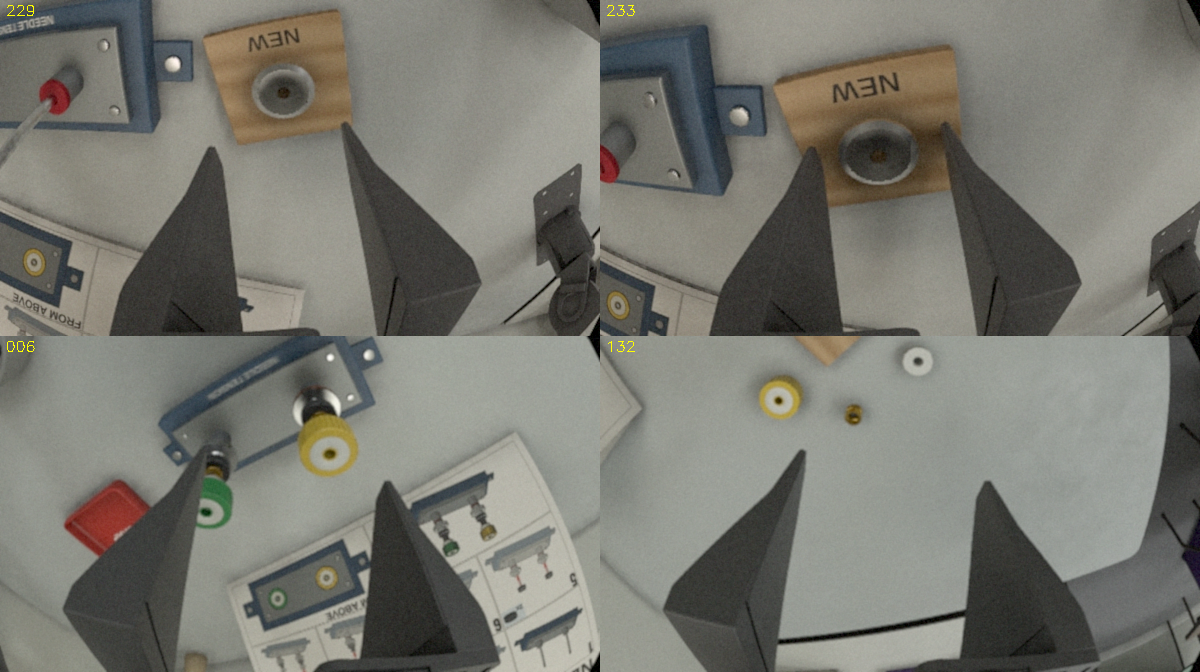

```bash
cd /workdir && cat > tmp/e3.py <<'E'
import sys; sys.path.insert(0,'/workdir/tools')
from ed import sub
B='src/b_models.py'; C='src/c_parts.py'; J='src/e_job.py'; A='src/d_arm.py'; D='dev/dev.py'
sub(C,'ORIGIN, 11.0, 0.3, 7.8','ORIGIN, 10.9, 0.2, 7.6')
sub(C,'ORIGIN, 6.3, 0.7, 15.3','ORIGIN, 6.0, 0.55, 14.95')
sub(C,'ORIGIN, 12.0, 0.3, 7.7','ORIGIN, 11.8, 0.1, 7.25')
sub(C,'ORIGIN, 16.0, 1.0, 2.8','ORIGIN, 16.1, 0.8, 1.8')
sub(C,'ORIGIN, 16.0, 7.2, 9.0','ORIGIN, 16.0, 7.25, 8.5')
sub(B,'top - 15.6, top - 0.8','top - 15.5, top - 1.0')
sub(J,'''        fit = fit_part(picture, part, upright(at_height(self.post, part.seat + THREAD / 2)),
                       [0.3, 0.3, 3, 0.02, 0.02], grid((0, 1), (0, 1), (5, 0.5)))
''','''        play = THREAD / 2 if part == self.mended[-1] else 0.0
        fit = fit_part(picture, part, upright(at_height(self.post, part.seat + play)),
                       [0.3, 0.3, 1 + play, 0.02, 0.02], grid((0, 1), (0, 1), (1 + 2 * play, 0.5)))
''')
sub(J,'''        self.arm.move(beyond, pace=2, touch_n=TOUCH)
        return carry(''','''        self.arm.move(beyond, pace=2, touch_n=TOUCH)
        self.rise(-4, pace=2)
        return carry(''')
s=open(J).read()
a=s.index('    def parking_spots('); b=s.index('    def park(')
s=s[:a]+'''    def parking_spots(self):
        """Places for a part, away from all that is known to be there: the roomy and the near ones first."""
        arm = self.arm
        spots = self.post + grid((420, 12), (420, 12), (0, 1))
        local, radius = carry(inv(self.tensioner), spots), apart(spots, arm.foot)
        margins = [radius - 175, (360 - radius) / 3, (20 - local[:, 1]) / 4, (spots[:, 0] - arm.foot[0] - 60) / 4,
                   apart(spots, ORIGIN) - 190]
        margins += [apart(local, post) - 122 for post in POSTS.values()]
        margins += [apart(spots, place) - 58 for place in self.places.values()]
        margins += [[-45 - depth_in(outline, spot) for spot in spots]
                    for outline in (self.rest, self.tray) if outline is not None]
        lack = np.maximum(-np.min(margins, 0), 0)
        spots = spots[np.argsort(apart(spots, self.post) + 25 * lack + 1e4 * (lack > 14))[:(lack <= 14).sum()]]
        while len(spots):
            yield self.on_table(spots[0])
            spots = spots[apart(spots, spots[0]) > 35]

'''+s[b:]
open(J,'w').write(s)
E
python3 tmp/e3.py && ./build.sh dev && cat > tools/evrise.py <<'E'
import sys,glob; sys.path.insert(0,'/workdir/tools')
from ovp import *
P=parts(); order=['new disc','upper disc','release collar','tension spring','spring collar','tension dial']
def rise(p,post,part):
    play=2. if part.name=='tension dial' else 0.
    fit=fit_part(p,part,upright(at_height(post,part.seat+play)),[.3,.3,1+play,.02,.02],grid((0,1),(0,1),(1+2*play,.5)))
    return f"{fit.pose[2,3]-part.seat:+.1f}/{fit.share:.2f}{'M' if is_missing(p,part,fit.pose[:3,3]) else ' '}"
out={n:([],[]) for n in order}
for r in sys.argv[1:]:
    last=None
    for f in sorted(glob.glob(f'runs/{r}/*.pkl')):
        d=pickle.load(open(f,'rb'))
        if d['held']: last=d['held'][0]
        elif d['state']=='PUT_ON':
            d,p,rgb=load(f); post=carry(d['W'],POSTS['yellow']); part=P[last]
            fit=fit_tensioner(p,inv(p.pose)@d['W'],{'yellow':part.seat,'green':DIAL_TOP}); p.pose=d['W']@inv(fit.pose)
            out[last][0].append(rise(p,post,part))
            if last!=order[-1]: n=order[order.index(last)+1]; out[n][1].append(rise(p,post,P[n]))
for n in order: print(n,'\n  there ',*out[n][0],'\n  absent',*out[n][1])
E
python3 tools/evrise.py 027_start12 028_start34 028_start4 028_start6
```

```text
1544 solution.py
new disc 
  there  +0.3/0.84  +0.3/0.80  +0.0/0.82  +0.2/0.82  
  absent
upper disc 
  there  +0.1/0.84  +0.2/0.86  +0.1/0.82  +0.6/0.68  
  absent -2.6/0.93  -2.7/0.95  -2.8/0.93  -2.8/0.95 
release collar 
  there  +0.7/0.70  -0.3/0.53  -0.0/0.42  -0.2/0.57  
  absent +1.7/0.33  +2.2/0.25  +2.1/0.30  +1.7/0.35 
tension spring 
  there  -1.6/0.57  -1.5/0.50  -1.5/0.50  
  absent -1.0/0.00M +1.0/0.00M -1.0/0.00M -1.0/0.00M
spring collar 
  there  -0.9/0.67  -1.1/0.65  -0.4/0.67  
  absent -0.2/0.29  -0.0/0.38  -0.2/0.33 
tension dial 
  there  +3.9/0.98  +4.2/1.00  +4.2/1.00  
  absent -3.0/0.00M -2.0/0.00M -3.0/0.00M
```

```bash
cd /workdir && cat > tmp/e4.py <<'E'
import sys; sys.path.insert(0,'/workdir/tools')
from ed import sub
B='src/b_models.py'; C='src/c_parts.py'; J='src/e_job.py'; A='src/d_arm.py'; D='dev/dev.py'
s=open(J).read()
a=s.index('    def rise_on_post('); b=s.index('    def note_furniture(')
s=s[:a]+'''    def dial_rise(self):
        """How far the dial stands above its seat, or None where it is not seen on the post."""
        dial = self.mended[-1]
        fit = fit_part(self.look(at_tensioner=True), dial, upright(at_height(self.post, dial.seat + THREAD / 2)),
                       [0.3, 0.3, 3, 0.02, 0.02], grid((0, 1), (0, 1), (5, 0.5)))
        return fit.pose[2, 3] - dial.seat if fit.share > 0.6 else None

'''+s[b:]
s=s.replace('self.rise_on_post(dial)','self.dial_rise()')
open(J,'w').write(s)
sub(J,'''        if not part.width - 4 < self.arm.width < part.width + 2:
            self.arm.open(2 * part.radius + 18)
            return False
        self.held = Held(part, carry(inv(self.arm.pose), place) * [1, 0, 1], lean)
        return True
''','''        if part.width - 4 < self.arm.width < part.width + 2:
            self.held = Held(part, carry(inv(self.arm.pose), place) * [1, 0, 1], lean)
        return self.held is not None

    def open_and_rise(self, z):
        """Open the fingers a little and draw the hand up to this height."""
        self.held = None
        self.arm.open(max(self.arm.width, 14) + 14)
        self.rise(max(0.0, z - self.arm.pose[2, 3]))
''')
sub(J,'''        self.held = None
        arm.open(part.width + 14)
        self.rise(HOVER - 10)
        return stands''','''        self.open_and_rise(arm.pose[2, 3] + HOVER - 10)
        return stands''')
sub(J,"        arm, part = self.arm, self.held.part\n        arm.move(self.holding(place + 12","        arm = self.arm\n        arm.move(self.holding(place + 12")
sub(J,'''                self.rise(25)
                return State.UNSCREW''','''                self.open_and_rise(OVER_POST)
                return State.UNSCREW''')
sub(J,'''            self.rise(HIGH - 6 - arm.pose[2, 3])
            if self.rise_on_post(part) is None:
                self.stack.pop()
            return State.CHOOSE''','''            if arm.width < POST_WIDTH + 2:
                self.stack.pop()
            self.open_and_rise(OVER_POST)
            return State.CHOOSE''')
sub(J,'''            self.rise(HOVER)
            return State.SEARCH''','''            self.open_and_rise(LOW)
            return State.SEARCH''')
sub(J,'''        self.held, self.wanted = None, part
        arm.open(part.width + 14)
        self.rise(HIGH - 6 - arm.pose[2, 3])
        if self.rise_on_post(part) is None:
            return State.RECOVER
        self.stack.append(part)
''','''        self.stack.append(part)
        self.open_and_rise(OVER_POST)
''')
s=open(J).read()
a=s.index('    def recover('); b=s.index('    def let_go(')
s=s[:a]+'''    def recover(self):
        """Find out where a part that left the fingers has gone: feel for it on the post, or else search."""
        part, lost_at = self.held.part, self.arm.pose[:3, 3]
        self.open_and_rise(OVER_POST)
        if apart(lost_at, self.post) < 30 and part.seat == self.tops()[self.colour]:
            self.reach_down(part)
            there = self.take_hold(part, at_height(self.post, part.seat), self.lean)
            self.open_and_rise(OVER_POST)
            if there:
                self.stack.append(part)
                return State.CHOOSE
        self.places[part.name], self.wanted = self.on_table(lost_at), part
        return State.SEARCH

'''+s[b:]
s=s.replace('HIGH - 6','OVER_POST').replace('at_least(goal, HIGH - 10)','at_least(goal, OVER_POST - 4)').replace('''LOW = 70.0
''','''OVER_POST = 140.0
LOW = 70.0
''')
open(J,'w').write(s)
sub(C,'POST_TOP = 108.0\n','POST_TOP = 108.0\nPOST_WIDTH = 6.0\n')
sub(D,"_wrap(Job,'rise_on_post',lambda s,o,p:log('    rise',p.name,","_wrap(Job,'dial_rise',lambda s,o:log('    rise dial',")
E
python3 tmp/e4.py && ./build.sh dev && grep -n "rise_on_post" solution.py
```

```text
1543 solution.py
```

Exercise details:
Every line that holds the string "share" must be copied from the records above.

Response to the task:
    return f"{fit.pose[2,3]-part.seat:+.1f}/{fit.share:.2f}{'M' if is_missing(p,part,fit.pose[:3,3]) else ' '}"
        return fit.pose[2, 3] - dial.seat if fit.share > 0.6 else None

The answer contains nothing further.